Oleh: Yuli Setyo Budi, Surabaya
Dipandang sebelah mata oleh para gadis, jujur saja, membuatku minder. Karena itulah aku tidak mau memikirkan mereka. Kenyataan ini sama persis dengan yang kubayangkan sebelumnya. Hanya dorongan Tante Yuni yang membuatku sedikit mau mencoba.
Fakta bahwa tidak satu pun gadis bersedia menjadi pendampingku sebenarnya amat wajar. Mereka pasti takut tidak bisa mendapatkan kebahagiaan. Mereka juga khawatir memiliki keturunan yang cacat seperti aku.
Semasa SMA dan kuliah, sebenarnya ada beberapa gadis yang mendekatiku. Tapi, setiap aku merasa semakin dekat, mereka mencoba mulai menjaga jarak. Beberapa pengalaman serupa akhirnya menjadikan aku sadar bahwa mereka ingin dekat denganku semata untuk memanfaatkan kepandaianku. Tidak melibatkan kata hati, melainkan kata kebutuhan.
Jadi, kalau aku sampai trauma terhadap perempuan sampai menjadi jomblo kasep adalah suatu yang wajar. “Budi jangan putus asa dengan rahmat Allah,” itulah yang selalu diingatkan Tante Yuni, tapi aku nggak peduli. Tante tidak pernah tahu apa yang kualami. Biarlah.
Aku semakin sibuk dengan pekerjaanku. Ini berdampak sangat positif terhadap perkembangan bisnis Tante Yuni. Peningkatan omzetnya tidak hanya puluhan persen, melainkan bisa ratusan persen.
“Etos kerjamu tidak jauh berbeda dengan bapakmu,” puji Tante Yuni.
“Kok Tante mengenal almarhum Bapak seperti orang dekat Bapak. Padahal Almarhum dan Tante tinggal berjauhan?”
“Kami dulu sangat dekat semasa SMA dan kuliah. Kami bekerja sama membantu membesarkan perusahaan almarhum Ayah. Sekolah dan kuliah sambil bekerja. Karena itulah Tante tahu betul siapa almarhum Bapak Budi.”
Mereka berencana menikah. Tapi, almarhum Bapak tidak bisa menolak ketika dijodohkan Kakek. Kakek dan besannya adalah teman seperjuangan dalam perang kemerdekaan dulu.

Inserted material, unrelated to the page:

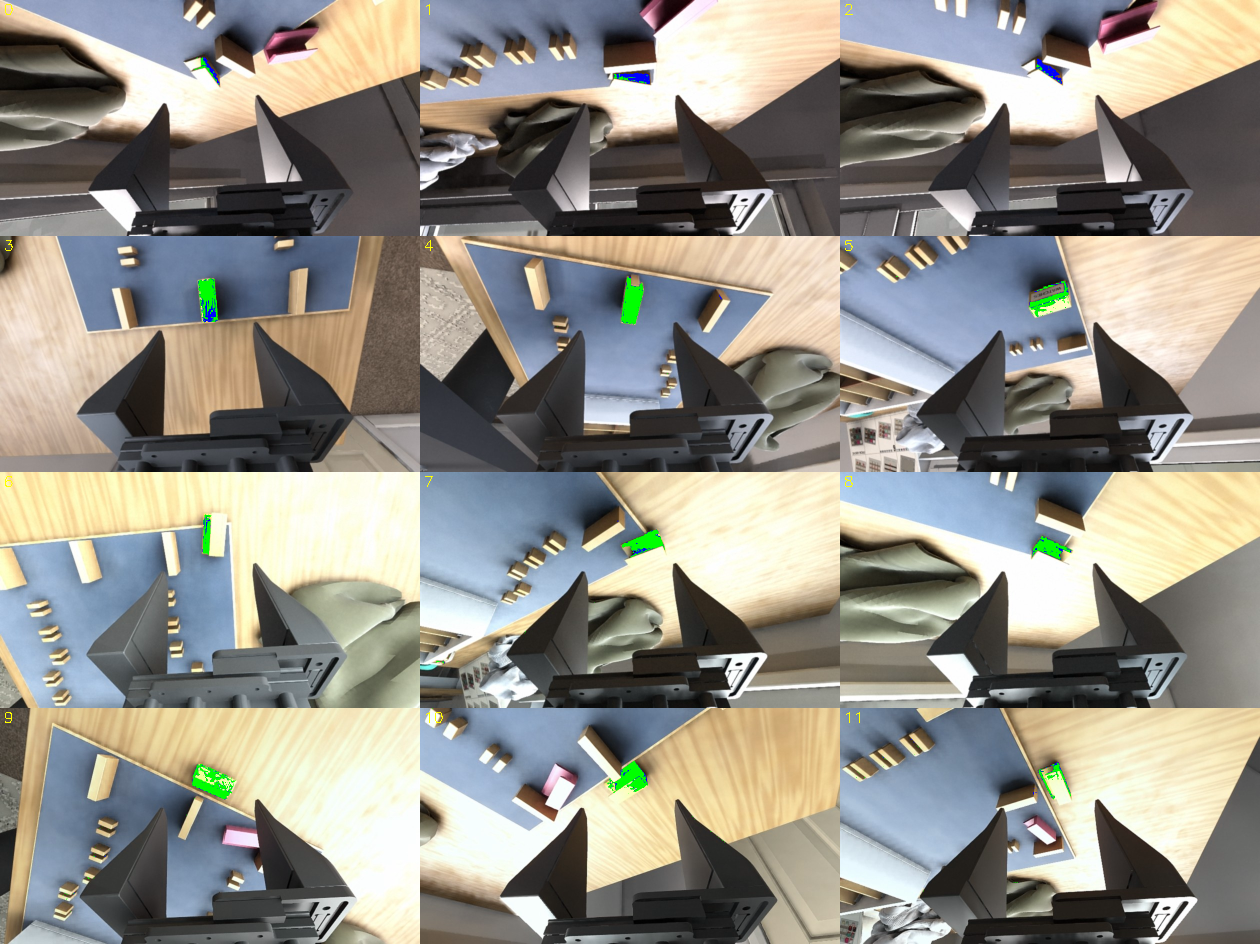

Mereka sama-sama berutang nyawa. Setelah perang selesai, mereka mengikat janji akan besanan apabila Bapak memiliki anak lelaki dan temannya memiliki anak perempuan atau sebaliknya. Klop. Sesuai janji. Kakek memiliki anak lelaki, yaitu Bapak. Temannya memiliki anak perempuan, yaitu Ibu.
Beberapa bulan kemudian aku dan Tante Yuni tenggelam dalam kesibukan masing-masing dan jarang bertemu walau hidup serumah. Hingga suatu malam, sehari menjelang ulang tahunku, Tante mengetuk pintu kamarku.
“Ya Tante,” kataku setelah membuka pintu.
“Boleh Tante masuk?”
“Monggo.”
Setelah berbasa-basi sejenak, kulihat ekspresi Tante Yuni berubah serius. “Ada sesuatu yang penting Tante?” tanyaku sambil memandang lekat wajah Tante. Meski usianya sepantaran dengan Bapak, Tante terlihat masih muda. Masih kencang. Kecantikan masih melekat di sana.
“Tante mau bertanya serius.”
“Ya Tante?”
“Budi benar-benar tidak mau menikah?” Aku diam, lalu mengambil napas panjang.
“Kalau ada perempuan yang mau menjadi pendamping Budi? Menjadi istri Budi? Mau?”
“Kalau memang itu pilihan Tante, aku tidak akan menolak.”
“Baiklah,” tutur Tante sambil menarik napas dalam-dalam.
“Aku melamarmu jadi suamiku.” (habis)
NB: kisah ini dikirimkan seorang pengusaha penyandang disabilitas, teman mengaji Memorandum tahun 2000-an, yang sekarang tinggal di Semarang.